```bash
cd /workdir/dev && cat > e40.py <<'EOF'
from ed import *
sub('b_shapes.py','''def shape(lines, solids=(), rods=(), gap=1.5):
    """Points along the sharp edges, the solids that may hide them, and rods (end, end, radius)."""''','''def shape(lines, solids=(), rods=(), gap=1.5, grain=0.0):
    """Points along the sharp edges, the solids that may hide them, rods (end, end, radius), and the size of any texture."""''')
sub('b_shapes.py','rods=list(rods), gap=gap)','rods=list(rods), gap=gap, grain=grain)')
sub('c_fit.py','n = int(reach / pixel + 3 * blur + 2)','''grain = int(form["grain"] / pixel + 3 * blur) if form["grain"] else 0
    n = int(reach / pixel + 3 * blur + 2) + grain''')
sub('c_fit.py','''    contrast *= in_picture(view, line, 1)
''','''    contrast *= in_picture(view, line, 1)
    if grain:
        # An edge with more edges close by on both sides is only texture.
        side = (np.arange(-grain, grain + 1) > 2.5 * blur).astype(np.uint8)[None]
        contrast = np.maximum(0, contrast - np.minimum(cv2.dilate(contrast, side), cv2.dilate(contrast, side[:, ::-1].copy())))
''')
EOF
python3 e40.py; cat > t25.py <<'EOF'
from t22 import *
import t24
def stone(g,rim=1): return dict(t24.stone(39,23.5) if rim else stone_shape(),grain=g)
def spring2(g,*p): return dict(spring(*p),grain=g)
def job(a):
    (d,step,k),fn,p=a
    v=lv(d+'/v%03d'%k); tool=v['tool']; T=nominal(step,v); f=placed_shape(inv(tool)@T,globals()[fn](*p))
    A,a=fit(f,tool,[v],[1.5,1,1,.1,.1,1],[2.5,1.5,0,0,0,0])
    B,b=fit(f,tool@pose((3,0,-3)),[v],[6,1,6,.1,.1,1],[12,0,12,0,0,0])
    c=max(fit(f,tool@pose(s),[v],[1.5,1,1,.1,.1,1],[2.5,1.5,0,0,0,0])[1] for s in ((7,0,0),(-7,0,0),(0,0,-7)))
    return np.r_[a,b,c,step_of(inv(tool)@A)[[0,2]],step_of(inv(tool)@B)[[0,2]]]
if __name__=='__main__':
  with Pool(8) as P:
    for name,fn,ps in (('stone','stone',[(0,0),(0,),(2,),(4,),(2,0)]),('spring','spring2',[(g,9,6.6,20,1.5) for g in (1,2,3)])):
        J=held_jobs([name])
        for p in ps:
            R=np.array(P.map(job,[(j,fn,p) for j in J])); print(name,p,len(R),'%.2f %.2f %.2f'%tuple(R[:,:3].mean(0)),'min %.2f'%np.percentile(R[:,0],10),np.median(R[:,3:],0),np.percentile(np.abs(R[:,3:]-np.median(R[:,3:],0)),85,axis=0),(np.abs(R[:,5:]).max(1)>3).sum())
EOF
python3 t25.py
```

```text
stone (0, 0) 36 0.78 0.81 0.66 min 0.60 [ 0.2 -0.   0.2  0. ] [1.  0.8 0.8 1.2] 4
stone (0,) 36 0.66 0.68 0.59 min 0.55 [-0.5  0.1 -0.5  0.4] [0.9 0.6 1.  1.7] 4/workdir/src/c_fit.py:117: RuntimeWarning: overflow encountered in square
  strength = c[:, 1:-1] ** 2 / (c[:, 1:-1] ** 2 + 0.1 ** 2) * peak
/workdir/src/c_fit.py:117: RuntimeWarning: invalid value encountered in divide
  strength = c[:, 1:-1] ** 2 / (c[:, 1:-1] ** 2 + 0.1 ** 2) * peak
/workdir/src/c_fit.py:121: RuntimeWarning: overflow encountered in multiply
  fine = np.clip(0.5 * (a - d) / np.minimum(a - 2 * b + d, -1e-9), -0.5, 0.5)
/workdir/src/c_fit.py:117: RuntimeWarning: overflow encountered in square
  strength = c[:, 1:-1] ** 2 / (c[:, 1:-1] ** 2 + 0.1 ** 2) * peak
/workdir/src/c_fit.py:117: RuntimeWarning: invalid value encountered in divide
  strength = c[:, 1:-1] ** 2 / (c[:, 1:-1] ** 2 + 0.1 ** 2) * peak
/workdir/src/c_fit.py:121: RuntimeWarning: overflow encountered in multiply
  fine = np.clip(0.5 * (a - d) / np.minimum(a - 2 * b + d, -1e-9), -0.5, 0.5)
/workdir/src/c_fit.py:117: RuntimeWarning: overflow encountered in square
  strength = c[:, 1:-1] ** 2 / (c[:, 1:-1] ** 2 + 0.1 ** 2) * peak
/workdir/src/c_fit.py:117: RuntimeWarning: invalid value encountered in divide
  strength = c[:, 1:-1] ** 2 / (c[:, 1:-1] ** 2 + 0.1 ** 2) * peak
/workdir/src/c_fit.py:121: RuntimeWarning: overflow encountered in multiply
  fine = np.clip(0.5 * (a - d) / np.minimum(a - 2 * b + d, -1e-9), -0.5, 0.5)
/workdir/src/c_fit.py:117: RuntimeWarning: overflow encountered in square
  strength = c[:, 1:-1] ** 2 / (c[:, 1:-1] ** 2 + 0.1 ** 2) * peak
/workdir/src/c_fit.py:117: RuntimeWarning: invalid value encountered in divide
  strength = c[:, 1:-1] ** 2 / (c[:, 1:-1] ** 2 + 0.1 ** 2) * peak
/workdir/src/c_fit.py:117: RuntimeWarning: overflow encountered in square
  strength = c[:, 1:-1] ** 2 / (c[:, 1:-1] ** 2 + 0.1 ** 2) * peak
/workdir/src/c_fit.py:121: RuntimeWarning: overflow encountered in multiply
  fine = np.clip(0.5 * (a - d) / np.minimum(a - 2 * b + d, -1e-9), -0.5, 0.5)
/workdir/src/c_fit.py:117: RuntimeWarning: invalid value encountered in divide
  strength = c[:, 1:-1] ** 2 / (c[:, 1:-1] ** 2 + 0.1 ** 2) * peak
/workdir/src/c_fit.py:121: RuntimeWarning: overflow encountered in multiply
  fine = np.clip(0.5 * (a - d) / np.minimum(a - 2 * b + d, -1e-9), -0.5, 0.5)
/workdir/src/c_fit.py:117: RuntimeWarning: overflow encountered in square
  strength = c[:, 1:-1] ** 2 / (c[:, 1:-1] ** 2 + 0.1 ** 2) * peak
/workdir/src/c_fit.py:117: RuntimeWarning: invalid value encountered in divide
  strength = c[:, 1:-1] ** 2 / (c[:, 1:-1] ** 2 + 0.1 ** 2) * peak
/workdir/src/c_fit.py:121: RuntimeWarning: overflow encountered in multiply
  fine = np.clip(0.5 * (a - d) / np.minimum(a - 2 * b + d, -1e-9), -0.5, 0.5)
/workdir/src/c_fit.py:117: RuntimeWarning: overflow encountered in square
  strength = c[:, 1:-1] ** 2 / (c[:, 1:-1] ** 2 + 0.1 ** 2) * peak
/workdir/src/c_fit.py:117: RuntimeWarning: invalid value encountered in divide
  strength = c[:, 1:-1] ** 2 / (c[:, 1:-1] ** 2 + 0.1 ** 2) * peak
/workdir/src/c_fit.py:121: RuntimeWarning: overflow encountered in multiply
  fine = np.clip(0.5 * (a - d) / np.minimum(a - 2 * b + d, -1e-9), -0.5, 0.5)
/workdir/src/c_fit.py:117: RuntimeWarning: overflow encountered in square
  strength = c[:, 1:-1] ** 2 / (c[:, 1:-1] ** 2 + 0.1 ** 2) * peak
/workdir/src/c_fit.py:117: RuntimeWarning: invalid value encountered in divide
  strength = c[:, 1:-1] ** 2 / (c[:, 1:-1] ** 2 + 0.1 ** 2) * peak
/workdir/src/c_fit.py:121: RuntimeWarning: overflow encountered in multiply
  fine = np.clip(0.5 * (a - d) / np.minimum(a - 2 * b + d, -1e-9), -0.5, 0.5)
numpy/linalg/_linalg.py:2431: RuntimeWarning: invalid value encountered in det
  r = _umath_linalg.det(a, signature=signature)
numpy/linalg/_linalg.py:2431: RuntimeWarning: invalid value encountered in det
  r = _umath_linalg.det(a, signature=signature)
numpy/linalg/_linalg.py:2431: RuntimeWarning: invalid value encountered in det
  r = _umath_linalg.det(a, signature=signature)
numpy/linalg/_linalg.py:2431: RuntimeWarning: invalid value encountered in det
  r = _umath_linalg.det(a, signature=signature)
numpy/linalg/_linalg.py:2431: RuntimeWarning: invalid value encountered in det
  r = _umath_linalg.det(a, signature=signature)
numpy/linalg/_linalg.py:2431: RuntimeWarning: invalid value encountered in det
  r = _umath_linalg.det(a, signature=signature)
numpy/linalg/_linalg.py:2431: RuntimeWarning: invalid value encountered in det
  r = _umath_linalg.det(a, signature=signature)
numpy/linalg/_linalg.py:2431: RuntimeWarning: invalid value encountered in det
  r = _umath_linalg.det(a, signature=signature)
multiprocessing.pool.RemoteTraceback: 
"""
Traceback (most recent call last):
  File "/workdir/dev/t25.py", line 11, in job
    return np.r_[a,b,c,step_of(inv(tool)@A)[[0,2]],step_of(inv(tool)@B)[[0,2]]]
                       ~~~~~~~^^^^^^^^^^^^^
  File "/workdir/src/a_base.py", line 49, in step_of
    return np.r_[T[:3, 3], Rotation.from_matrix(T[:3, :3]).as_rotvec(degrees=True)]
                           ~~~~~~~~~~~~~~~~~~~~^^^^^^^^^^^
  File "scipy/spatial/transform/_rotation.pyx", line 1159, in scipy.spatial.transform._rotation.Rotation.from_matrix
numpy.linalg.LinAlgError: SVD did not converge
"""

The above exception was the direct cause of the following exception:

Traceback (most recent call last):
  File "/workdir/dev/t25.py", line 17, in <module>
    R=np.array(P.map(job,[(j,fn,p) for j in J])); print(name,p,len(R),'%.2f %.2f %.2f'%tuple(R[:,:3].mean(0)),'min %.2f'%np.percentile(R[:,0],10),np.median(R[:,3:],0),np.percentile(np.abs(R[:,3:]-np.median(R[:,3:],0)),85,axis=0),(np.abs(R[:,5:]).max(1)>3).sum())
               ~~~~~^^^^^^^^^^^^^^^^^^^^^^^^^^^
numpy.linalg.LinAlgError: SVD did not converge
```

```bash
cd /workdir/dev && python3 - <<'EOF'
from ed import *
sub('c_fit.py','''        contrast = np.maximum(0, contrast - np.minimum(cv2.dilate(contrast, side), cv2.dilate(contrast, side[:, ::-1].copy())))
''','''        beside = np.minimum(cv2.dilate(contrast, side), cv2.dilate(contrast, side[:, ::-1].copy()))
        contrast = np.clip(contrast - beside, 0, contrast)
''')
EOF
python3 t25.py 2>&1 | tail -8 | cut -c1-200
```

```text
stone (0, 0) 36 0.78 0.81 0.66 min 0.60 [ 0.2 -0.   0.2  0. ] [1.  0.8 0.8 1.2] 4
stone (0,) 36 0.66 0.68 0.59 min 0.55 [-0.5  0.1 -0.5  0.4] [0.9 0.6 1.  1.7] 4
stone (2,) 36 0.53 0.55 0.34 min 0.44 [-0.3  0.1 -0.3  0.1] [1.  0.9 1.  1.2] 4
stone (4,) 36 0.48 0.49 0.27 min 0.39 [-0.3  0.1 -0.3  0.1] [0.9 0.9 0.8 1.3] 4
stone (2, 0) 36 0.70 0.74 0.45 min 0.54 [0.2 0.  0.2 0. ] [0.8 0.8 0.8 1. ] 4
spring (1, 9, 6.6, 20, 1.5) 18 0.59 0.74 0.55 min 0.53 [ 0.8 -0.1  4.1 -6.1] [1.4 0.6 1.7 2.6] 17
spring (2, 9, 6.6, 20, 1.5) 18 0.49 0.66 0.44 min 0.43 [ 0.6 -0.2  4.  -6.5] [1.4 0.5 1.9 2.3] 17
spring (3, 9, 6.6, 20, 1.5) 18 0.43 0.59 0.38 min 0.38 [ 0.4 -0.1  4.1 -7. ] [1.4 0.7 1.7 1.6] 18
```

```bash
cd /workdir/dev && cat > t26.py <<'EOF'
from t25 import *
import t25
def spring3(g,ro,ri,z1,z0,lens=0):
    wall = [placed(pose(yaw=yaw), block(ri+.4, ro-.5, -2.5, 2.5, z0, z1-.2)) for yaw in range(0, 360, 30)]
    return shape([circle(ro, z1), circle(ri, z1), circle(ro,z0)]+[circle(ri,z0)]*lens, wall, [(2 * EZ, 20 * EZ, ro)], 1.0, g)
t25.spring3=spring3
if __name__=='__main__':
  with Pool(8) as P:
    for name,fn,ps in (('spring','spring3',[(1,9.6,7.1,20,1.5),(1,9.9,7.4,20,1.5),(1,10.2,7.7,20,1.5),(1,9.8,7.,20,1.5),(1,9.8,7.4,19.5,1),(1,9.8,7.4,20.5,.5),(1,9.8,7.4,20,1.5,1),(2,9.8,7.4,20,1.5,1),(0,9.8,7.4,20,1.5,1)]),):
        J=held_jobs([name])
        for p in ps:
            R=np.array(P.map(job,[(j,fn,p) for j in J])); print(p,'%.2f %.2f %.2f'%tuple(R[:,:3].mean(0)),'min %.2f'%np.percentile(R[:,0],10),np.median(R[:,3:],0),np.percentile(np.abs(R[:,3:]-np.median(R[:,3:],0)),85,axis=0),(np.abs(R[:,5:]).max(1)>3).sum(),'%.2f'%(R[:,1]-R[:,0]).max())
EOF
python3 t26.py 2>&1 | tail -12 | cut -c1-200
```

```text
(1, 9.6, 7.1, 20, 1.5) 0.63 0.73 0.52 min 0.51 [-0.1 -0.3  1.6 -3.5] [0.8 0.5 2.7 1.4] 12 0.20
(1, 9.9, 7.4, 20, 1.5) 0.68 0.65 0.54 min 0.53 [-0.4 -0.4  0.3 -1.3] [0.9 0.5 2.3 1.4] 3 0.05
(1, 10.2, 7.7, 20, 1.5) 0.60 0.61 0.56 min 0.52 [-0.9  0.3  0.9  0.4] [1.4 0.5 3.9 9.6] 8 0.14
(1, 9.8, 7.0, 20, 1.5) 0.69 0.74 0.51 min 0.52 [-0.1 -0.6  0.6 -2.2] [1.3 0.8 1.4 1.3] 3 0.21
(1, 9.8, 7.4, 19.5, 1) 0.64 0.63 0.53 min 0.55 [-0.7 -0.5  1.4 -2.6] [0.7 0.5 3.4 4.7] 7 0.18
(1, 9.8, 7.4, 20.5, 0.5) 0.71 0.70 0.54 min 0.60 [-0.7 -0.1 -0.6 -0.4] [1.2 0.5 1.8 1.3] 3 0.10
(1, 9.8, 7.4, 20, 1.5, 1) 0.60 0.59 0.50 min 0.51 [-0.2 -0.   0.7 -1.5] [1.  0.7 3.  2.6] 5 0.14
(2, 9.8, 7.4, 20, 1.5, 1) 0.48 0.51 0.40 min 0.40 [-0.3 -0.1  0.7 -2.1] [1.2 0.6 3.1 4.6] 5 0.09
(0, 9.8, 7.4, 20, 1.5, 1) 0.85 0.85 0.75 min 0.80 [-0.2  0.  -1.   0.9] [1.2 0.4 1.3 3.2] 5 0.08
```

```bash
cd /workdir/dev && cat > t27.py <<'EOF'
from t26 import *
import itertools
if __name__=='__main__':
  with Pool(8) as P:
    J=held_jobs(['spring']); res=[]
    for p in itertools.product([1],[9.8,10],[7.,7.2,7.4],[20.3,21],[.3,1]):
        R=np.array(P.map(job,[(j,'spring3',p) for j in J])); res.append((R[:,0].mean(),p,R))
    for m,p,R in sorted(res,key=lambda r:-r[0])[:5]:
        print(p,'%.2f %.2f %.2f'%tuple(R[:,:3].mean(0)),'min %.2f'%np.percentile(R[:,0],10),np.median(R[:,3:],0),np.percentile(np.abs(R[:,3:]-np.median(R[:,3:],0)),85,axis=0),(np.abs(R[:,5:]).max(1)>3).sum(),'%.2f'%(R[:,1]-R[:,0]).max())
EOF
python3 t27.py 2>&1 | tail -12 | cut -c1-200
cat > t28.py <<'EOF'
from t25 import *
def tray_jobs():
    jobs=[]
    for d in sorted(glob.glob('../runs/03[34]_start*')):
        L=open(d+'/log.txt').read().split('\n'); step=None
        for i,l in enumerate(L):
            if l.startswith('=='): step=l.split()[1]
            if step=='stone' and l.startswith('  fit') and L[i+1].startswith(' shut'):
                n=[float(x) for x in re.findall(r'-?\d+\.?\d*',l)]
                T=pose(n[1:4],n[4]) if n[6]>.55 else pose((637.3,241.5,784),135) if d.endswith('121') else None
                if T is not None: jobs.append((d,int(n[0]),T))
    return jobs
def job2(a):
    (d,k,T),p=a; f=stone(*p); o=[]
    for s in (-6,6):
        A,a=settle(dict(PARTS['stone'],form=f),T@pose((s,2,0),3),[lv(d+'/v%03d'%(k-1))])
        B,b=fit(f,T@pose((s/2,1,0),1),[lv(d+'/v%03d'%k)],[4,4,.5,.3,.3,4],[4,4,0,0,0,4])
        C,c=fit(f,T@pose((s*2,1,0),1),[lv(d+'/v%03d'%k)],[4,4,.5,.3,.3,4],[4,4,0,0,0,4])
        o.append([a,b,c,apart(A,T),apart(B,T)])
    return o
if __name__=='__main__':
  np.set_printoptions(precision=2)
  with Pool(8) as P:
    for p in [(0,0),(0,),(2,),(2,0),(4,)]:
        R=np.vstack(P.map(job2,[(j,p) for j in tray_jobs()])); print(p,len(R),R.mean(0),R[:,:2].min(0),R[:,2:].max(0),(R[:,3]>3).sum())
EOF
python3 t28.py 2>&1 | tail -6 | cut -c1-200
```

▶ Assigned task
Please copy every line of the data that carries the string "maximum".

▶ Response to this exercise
        contrast = np.maximum(0, contrast - np.minimum(cv2.dilate(contrast, side), cv2.dilate(contrast, side[:, ::-1].copy())))
sub('c_fit.py','''        contrast = np.maximum(0, contrast - np.minimum(cv2.dilate(contrast, side), cv2.dilate(contrast, side[:, ::-1].copy())))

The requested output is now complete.